NITDA moves to close gender gap in digital skills, trains 200 women on content creation

The director-general of the National Information Technology Development Agency (NITDA), Mallam Kashifu Abdullahi, has said that empowering women in digital technology can add more than 50 per cent to Nigeria’s Gross Domestic Product (GDP) in the next two years.


Inuwa stated this on Friday during the graduation ceremony of 200 women trained on digital content creation in Àbuja.


According to the DG, gender parity and gender equality could add USD 229 billion to the Nigerian GDP by 2025.


“There is a research by Mckinsey Global Institute that said if you put woman in parity with their male counterparts, by 2025 it would to add to the global GDP 18 trillion US dollars.


“They also did country specific report where they delve into some countries and Nigeria is one of the countries which they delve in. The found that in Nigeria, if we can achieve gender equality and gender parity we can add to the Nigerian GDP N229 billion by 2025,” he said.


He said achieving gender parity and gender equality in Nigeria is critical to positioning the country to become a global challenge factory, adding that NITDA is working on various initiatives to achieve the National Digital Economy Policy and Strategy, including the national digital skills strategy that aims to achieve 95 per cent digital literacy.


He said: “In addition to this, at NITDA we are also working on gender digital literacy inclusion. Because we do a lot in terms of training people. For example, from November last year to date, we have trained 226, 000 (two hundred and twenty six thousand) young Nigerians but women are just eight percent of that. That means only about (64,000) sixty four thousand are women from that (226) two hundred twenty six thousand we trained.


” We also have other initiatives which are open to all Nigerians especially the young people, but you see the participation of women is less, mostly less than 30 percent.
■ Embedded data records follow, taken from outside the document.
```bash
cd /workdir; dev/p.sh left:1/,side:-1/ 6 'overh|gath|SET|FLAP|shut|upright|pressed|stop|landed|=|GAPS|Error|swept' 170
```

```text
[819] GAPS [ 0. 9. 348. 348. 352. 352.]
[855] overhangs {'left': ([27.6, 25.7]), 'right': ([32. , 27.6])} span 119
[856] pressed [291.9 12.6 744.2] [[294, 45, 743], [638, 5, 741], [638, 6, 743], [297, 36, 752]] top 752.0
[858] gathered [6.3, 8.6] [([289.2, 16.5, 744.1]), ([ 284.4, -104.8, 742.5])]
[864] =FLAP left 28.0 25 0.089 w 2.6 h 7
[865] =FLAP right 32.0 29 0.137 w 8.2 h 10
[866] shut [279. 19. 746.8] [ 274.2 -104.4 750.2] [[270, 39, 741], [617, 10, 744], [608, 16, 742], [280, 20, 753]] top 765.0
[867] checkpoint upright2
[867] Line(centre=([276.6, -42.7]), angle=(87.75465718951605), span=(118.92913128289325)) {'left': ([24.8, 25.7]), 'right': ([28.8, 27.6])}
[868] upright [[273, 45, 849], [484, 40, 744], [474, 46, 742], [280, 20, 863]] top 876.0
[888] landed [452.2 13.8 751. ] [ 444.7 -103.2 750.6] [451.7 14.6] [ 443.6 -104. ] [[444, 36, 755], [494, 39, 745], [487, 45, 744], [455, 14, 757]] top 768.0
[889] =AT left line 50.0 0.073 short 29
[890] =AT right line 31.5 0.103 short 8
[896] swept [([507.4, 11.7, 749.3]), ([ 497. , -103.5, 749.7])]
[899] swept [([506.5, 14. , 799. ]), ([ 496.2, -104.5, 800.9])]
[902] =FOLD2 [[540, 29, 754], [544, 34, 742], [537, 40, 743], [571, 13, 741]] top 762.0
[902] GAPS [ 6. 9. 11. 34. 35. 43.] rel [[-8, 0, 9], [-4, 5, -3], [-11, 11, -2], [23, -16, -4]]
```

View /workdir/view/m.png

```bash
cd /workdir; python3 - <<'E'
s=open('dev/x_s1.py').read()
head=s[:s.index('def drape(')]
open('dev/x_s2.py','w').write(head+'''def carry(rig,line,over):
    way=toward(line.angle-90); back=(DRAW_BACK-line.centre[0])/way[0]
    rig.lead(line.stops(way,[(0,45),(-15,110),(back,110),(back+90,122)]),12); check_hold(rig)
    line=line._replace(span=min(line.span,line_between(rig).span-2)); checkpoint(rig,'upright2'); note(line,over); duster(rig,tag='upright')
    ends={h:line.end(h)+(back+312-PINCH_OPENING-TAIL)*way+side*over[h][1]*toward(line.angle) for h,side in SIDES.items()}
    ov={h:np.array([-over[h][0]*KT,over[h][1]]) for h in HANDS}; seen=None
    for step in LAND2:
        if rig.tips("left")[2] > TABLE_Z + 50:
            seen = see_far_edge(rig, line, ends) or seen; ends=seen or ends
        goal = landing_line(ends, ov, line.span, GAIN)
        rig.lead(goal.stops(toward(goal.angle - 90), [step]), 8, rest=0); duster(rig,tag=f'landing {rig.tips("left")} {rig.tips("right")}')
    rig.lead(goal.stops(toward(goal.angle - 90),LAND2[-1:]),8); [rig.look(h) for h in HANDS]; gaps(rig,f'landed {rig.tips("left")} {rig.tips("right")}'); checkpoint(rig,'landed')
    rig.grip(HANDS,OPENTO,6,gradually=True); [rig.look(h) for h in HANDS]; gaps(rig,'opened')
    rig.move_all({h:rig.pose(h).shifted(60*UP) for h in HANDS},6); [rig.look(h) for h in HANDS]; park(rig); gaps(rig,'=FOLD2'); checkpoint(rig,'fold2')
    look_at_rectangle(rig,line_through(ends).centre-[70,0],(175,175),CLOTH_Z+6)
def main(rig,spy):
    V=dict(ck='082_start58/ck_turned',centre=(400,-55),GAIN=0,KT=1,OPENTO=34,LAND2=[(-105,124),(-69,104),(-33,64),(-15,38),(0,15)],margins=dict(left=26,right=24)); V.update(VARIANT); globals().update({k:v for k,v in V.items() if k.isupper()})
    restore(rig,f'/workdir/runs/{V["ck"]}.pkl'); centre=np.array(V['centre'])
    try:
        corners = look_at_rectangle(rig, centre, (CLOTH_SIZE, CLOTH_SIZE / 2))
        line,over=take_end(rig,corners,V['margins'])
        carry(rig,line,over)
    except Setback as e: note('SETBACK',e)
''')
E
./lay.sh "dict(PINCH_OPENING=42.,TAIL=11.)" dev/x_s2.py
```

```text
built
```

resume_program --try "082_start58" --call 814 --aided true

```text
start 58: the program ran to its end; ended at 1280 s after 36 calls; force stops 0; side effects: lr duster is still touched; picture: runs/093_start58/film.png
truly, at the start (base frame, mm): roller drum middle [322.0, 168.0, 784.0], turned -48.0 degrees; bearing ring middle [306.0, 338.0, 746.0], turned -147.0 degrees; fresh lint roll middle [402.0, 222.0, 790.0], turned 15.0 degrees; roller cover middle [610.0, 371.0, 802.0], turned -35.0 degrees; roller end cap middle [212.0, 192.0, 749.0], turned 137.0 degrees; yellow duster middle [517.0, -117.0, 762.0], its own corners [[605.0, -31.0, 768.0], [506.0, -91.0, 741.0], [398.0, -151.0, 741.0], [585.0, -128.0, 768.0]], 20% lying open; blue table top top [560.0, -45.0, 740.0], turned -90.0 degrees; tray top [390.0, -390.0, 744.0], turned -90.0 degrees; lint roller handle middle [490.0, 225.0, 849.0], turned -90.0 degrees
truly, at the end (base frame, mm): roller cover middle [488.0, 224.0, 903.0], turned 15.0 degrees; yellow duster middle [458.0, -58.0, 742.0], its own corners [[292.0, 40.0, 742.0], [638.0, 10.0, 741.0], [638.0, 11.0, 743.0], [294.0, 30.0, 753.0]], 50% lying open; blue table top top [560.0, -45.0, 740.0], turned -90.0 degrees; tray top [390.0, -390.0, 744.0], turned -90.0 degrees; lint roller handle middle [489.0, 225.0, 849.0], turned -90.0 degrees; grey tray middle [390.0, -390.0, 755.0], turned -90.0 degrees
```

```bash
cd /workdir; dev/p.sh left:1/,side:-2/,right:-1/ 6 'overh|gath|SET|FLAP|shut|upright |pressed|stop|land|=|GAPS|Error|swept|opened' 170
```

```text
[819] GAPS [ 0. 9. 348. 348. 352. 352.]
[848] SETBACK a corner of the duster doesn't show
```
That’s why we are coming up with other initiatives that are women specific that are women focused, that will help us achieve that gender parity and gender equality .


“So within our own mandate, implementation of the National Digital Economy policy and strategy, we are working on so many initiatives. One of them is the National Digital Skills Strategy which the World Bank has keyed in as one of the implementation partners.


“That is why we are here today. Under that strategy, we want to achieve 95 percent digital literacy, we want to position Nigeria to become the global talent factory and because looking at the talent globally, according to a research, by 2030, there will be an 85 million talent deficit globally which result to 8.5 trillion US dollars in unrealized annual revenue.


“So Nigeria, if we can position ourselves we can be part of it. We can have Nigerians be part of the gig economy working remotely, being part of the global value chain working remotely from Nigeria for European companies, for US companies and Asian companies.”


Speaking, the CEO of Natview Technology, Nuradean Maidokis, said that the programme was part of their contribution to driving digital literacy and skills across Nigeria.


“The initiative aims to create a pipeline of highly skilled female technologists who can contribute to innovation and growth in Nigeria’s technology industry.


“The goal is to train and equip at least 800 girls and young women with digital skills and competencies to be globally competitive in the remote workplace,” he added.